Но лишь буржуа — то есть, скажем прямо, мужчина-буржуа — мог быть столь себялюбивым, чтобы сопоставить акт художественного творчества с непривлекательной рутиной работы в индустрии секса.
Куртизанок осыпали драгоценностями и купали в ваннах из «Вдовы Клико», но большинство проституток бывальщины отчаявшимися созданиями, сбежавшими от жизни во французской глубинке.
У них было немного денег и еще меньше уверенности в собственной безопасности — они нередко становились жертвами силы.
Временами — например, глядя на пастель Тулуз-Лотрека, запечатлевшую унижение медицинского осмотра, — посетители художественных галерок видели эту жизненную изнанку. Но чаще художники-модернисты писали образ «блаженной шлюшки»: независимой, не ищущей себе оправданий и наслаждающейся сексом не меньше мужей.
Это была фантазия: фантазия вообще была фундаментом современного искусства, но от этого она не переставала быть неправдой.
Лишь позднее в XX веке художники — а в особенности художницы — взглянули на реалии проституции без романтических розовых очков.

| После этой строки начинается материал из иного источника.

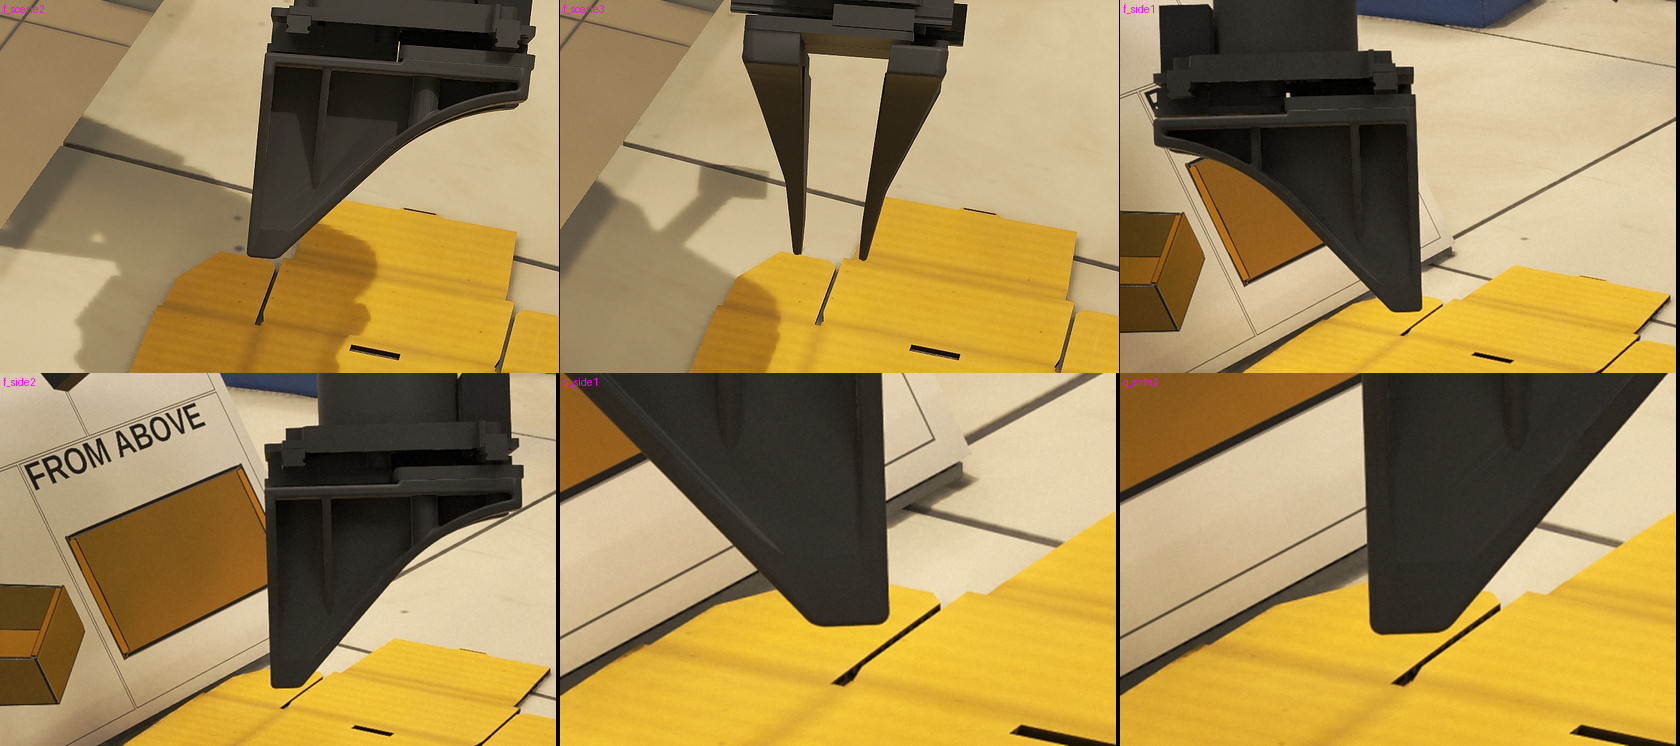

Огюст Клезенже «Дама, ужаленная змеей»
Прежде всего, мне вспоминается Шанталь Акерман, режиссер-новатор из Бельгии. Ее наставительная лента «Жанна Дильман, набережная Коммерции 23, Брюссель 1080» в медлительно движущихся планах рассказывает зрителю историю повседневной жизни овдовевшей маме, чей единственный источник дохода — продажа своего тела на своей же квартире.
«Жанна Дильман», одно из знаковых явлений в феминистском кино, пишет проституцию не как личный выбор, а как экономическую необходимость и часть более масштабной системы, в какой женщины никогда не являются подлинно независимыми.
Такую точку зрения не бывальщины способны принять самые радикальные художники-мужчины XIX века — даже если они в сумерках дома терпимости и декламировали ее на лицах бедных женщин.